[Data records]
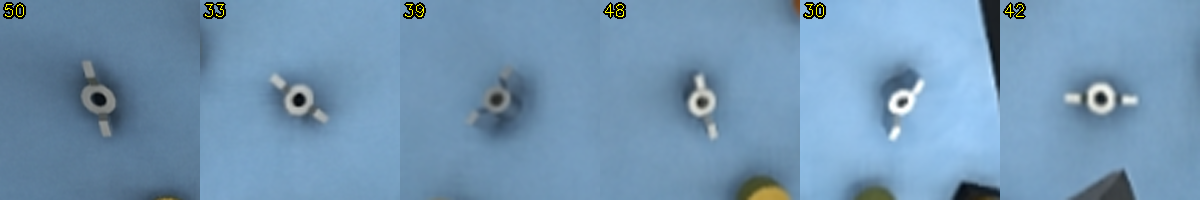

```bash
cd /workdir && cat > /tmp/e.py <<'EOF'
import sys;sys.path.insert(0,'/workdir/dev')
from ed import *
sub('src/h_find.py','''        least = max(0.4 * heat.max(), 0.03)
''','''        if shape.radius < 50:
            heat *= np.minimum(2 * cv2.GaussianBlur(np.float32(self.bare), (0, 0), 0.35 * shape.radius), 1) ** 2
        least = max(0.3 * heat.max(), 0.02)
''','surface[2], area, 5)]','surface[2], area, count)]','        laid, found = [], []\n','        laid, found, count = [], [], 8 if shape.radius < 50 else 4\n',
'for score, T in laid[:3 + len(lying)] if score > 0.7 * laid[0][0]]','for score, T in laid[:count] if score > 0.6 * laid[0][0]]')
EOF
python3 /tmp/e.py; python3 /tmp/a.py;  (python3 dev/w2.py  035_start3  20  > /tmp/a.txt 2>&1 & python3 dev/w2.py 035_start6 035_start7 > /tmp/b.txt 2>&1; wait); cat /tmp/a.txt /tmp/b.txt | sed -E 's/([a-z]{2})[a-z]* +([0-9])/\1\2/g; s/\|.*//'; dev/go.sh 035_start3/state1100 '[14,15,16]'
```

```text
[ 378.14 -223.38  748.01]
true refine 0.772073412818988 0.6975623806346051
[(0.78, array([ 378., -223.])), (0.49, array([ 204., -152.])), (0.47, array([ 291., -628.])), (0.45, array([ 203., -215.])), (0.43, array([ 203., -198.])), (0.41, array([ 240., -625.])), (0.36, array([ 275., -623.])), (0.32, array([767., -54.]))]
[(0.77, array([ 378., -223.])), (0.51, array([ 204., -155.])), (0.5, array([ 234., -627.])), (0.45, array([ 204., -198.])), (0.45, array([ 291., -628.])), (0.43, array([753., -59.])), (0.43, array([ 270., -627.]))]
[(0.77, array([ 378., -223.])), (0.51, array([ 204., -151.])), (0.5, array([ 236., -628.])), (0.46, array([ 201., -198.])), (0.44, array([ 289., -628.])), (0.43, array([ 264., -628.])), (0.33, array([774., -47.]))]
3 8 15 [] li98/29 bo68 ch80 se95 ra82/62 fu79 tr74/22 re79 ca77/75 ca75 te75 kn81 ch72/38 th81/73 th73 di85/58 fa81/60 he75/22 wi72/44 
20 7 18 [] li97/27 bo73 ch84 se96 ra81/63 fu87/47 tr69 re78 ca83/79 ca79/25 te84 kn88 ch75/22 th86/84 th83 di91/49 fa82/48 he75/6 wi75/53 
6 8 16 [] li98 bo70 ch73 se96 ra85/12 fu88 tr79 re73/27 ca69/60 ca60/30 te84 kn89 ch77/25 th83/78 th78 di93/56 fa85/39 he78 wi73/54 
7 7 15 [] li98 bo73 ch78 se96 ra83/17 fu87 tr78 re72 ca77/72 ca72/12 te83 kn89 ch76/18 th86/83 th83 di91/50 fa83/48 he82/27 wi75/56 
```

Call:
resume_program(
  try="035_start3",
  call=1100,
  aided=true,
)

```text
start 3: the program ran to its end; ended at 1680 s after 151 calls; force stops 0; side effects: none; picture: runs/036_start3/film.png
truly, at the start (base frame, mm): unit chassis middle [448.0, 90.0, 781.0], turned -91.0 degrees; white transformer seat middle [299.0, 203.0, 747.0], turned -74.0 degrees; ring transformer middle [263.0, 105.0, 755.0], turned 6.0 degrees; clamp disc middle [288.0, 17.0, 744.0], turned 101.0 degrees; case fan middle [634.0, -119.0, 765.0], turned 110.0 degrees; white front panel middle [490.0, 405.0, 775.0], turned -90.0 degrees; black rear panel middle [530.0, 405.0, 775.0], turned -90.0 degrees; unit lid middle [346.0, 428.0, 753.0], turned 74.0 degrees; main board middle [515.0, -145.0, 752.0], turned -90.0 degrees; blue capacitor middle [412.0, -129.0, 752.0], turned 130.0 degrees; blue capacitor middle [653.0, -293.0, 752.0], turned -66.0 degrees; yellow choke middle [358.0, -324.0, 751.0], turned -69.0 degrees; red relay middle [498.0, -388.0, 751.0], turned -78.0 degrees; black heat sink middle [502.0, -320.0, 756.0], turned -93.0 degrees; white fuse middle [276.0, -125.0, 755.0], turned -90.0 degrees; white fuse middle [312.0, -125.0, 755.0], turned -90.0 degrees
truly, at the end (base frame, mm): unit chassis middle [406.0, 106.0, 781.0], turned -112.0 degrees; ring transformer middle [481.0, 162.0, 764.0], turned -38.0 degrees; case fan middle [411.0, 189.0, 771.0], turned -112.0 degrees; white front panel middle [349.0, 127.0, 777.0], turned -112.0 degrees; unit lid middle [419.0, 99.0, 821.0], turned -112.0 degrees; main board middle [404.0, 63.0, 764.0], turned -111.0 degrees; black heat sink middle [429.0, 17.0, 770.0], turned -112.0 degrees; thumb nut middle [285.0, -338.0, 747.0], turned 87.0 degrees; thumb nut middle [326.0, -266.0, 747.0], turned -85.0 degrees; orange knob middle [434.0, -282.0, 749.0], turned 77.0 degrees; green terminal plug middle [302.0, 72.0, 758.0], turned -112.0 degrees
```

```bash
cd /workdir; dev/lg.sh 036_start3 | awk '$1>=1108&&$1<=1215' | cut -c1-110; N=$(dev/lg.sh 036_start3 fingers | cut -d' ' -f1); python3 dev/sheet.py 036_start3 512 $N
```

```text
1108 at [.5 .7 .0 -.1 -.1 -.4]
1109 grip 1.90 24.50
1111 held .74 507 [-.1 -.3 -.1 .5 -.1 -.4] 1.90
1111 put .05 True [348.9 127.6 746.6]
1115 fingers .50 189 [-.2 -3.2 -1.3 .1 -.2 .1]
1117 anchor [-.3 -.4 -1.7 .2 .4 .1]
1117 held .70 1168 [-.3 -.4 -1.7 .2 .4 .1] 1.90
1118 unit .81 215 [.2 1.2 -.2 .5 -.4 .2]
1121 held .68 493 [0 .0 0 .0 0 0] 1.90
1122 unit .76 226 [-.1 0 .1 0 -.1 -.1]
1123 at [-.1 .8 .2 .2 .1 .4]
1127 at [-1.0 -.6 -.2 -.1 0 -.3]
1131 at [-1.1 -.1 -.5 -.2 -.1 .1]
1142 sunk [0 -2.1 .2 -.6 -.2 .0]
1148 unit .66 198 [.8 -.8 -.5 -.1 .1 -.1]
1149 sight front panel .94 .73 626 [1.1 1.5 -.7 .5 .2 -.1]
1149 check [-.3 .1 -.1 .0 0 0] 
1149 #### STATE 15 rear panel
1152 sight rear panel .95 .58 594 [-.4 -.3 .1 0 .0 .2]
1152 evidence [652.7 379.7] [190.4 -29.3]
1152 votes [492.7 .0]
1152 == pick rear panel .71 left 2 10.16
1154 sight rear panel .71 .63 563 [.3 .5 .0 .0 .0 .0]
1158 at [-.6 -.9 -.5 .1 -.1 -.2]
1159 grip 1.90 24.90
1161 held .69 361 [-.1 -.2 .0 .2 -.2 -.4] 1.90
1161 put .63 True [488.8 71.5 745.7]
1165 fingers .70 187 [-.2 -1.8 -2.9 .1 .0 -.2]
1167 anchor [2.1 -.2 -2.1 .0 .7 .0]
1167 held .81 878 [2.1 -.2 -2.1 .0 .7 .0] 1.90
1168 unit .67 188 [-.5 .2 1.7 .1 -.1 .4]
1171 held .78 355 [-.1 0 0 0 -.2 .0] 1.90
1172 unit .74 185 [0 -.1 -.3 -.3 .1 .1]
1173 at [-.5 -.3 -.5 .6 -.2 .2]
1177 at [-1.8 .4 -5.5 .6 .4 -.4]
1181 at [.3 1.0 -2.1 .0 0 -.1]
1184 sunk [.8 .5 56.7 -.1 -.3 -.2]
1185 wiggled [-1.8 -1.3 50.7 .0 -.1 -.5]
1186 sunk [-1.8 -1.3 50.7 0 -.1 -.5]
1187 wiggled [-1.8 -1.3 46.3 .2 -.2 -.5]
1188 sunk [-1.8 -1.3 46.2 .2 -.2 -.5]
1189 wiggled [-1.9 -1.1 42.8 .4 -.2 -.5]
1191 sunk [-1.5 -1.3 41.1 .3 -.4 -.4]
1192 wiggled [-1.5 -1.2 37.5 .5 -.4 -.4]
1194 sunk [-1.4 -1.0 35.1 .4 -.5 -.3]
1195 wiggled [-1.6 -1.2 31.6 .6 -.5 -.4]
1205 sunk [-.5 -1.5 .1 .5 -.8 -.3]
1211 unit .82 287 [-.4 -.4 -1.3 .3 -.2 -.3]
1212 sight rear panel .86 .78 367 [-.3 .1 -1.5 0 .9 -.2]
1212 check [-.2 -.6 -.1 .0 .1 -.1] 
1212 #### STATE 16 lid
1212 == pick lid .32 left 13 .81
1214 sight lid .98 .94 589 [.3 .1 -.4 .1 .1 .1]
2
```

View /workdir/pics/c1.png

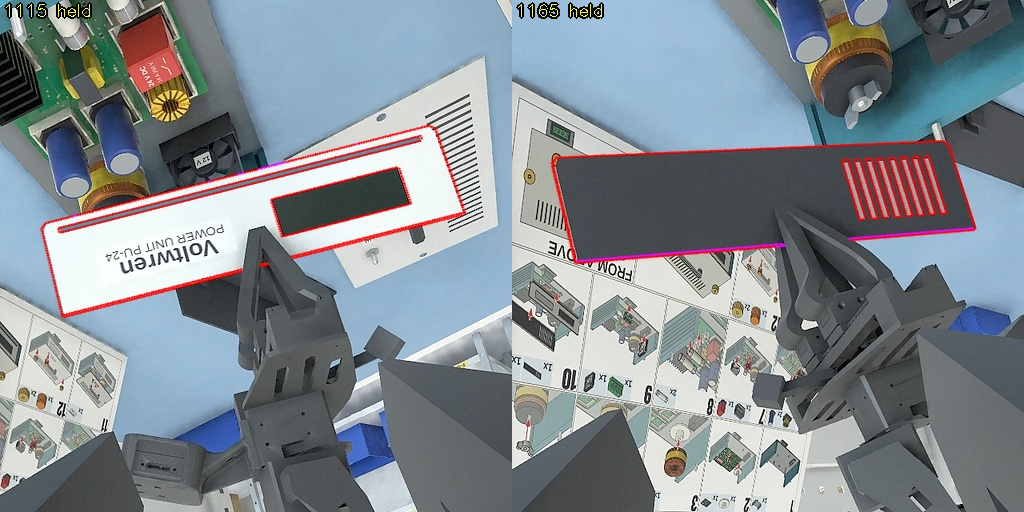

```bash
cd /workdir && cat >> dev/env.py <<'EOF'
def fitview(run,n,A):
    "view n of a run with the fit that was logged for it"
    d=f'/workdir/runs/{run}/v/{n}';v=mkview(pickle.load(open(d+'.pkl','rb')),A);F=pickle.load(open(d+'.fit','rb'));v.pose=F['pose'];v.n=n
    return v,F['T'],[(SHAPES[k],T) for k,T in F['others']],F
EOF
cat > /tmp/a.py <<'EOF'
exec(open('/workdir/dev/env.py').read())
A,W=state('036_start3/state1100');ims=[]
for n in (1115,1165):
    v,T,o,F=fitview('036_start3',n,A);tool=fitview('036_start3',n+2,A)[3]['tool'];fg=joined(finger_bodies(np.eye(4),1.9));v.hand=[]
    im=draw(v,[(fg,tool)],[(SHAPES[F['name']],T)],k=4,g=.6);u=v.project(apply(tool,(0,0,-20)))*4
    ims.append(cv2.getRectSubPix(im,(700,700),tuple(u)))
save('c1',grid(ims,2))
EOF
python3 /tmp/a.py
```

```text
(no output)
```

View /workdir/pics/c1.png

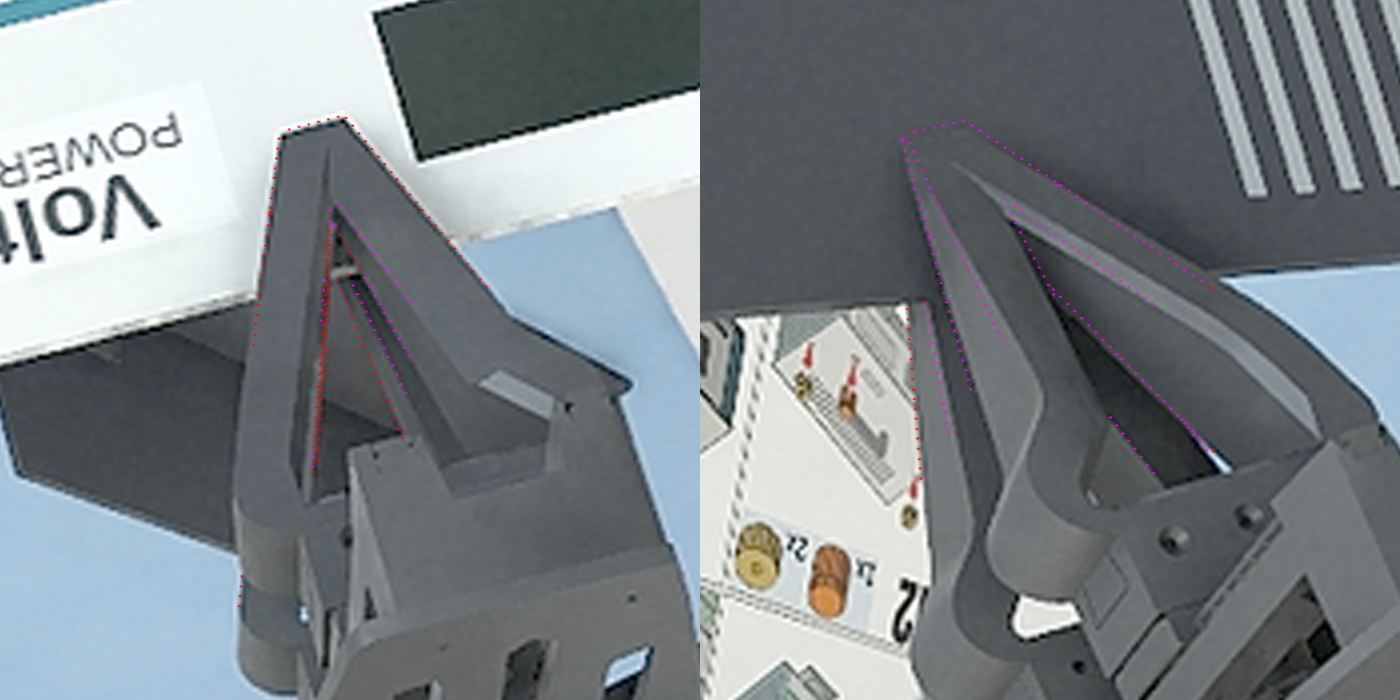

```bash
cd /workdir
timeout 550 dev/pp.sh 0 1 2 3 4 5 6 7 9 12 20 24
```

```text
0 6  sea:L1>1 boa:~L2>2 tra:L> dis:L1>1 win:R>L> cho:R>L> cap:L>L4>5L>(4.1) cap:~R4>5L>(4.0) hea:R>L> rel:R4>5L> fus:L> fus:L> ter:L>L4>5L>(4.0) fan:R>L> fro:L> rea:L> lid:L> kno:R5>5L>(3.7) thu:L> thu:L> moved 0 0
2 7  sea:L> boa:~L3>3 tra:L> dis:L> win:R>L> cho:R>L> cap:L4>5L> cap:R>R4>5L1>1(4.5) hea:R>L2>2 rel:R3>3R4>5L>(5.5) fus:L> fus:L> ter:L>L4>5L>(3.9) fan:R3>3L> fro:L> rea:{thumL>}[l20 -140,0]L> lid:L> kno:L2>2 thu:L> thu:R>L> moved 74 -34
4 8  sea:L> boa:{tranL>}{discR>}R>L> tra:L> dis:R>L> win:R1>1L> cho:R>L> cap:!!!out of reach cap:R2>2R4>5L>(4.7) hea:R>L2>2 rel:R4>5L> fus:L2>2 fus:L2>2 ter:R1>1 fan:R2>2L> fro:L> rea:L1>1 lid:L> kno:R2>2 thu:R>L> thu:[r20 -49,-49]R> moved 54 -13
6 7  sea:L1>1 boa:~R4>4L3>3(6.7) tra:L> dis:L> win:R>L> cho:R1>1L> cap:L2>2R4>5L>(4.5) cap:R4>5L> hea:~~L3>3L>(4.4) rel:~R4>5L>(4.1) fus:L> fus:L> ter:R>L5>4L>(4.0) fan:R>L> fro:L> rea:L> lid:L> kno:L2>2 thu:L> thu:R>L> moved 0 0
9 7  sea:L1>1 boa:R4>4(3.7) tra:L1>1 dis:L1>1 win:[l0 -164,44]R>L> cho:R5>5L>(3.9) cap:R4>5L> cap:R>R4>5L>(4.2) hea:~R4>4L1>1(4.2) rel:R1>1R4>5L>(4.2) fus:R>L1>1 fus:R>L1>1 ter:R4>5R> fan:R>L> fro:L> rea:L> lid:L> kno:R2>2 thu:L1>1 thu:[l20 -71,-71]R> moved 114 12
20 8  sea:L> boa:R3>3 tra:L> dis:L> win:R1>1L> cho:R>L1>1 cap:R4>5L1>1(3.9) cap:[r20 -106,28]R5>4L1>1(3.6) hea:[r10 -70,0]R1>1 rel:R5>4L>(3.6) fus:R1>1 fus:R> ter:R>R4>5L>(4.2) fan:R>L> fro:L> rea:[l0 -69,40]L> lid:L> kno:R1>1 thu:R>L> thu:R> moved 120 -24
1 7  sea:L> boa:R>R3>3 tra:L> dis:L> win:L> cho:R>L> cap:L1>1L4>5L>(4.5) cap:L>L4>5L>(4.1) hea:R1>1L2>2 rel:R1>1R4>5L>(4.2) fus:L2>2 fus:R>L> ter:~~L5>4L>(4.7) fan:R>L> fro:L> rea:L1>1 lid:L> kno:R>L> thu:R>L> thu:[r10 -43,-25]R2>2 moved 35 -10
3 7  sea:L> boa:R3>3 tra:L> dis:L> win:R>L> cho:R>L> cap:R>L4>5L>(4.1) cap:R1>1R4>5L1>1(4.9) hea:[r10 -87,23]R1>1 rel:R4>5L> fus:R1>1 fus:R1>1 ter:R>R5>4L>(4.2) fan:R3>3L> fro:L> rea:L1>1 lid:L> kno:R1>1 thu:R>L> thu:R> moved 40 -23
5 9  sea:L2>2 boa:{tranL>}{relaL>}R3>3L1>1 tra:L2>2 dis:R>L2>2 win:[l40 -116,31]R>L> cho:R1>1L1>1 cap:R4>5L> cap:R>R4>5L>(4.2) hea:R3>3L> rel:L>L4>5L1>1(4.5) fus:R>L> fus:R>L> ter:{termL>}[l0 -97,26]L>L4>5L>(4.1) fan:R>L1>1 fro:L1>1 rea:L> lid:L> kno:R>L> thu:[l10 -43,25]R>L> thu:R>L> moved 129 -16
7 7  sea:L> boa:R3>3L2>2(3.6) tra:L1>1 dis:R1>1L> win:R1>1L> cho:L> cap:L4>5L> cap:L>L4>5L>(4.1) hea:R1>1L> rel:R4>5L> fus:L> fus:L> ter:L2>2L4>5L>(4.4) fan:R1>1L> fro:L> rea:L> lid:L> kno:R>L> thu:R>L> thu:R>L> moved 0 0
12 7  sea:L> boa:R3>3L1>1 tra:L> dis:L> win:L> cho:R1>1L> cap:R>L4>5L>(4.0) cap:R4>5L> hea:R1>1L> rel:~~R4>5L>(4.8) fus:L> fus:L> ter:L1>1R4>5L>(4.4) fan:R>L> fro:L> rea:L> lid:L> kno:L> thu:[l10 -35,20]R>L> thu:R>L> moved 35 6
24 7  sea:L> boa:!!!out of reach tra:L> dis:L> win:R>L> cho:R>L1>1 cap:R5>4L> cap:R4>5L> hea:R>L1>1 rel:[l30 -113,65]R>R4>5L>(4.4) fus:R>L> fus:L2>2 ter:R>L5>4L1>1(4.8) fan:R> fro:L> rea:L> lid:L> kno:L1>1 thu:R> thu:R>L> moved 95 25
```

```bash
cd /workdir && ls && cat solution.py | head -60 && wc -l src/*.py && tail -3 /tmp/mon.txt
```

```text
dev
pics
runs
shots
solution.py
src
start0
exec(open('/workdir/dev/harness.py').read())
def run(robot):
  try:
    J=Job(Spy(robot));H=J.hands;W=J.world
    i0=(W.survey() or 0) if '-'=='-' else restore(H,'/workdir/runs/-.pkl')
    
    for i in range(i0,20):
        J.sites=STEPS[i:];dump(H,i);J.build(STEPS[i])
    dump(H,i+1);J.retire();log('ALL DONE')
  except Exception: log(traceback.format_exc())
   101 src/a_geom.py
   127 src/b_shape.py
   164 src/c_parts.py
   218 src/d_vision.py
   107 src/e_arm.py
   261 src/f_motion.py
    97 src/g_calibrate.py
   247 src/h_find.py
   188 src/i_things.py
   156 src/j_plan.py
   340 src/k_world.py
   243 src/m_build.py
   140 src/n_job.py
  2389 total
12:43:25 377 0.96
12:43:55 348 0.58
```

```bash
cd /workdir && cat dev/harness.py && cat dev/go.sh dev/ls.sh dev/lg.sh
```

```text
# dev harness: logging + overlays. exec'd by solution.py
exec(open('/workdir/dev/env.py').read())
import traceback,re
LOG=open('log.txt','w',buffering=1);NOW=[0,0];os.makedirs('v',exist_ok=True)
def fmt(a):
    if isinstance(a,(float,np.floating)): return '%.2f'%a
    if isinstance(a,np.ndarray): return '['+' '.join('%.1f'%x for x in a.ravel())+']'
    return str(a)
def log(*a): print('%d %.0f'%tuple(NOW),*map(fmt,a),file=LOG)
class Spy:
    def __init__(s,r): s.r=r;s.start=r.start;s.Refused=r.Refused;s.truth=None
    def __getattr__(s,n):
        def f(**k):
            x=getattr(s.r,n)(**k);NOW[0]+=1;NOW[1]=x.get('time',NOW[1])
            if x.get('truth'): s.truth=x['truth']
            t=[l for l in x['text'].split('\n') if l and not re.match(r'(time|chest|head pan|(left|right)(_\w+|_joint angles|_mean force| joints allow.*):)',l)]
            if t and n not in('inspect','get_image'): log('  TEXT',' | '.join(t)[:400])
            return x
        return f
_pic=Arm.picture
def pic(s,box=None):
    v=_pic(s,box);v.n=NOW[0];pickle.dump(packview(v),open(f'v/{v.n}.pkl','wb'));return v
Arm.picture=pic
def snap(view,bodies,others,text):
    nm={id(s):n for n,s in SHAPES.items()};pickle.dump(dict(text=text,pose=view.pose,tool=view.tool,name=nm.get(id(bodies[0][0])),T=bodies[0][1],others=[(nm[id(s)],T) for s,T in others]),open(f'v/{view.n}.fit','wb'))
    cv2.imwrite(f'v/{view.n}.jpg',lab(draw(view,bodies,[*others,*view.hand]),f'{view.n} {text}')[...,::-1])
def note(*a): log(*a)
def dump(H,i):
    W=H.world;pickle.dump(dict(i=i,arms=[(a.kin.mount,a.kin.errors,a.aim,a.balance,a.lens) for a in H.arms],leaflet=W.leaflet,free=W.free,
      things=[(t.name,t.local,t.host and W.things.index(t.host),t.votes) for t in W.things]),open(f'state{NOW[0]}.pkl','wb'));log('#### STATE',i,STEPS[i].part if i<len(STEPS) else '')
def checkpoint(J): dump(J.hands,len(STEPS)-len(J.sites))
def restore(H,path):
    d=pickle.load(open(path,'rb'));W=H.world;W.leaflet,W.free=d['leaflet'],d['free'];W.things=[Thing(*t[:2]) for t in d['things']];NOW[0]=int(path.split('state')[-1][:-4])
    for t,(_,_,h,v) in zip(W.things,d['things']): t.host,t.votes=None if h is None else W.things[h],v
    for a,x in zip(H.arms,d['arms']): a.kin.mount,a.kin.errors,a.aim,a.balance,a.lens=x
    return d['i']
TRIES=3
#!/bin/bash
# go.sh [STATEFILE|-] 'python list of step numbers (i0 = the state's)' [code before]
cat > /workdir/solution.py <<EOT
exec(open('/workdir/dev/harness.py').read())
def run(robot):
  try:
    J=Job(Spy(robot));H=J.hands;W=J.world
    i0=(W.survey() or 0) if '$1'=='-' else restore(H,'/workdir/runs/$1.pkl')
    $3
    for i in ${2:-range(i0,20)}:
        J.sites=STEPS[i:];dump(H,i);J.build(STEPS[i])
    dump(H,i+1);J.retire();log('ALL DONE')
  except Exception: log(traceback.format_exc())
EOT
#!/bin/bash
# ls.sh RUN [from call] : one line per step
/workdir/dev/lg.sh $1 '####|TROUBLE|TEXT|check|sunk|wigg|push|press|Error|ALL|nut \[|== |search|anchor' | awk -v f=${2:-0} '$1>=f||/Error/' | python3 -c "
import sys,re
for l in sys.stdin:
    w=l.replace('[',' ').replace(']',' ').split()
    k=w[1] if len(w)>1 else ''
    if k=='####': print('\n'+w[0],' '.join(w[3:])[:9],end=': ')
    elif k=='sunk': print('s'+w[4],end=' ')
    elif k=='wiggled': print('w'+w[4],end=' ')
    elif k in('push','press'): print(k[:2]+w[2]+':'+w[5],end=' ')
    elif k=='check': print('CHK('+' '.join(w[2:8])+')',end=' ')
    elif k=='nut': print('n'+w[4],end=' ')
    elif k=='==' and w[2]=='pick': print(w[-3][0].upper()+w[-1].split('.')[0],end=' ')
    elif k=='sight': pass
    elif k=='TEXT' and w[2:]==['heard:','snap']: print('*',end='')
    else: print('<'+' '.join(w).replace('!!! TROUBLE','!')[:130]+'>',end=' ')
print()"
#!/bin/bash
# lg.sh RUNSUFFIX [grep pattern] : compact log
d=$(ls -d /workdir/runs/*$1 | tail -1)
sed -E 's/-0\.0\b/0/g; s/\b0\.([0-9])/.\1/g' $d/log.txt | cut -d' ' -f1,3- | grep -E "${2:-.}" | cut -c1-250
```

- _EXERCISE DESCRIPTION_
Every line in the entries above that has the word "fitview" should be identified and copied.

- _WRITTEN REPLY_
def fitview(run,n,A):
    v,T,o,F=fitview('036_start3',n,A);tool=fitview('036_start3',n+2,A)[3]['tool'];fg=joined(finger_bodies(np.eye(4),1.9));v.hand=[]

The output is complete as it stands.